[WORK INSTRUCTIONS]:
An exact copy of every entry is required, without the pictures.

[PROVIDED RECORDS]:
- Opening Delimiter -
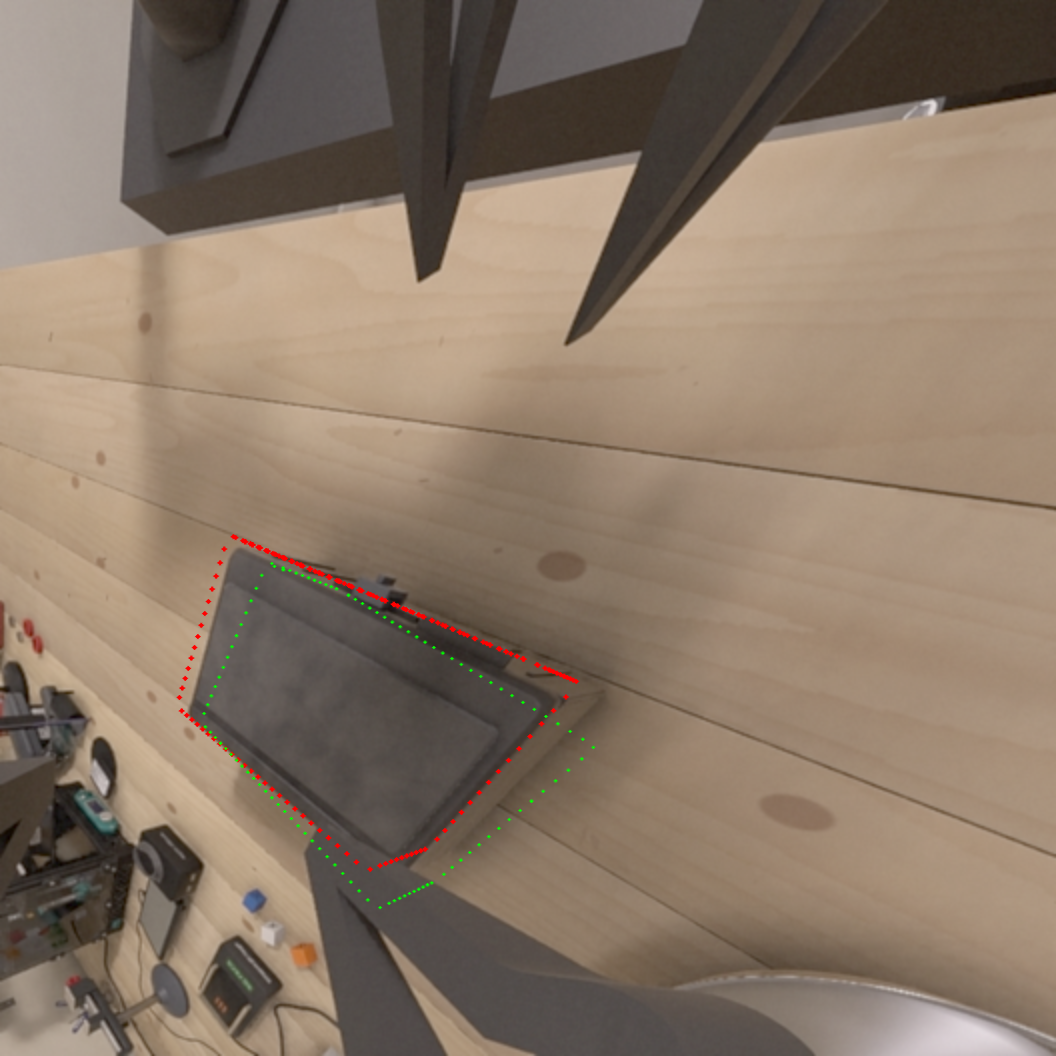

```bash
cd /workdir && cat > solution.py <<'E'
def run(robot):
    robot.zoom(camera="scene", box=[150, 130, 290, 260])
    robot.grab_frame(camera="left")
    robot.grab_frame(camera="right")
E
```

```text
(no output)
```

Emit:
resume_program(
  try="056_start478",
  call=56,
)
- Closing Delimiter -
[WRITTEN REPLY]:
```bash
cd /workdir && cat > solution.py <<'E'
def run(robot):
    robot.zoom(camera="scene", box=[150, 130, 290, 260])
    robot.grab_frame(camera="left")
    robot.grab_frame(camera="right")
E
```

```text
(no output)
```

Emit:
resume_program(
  try="056_start478",
  call=56,
)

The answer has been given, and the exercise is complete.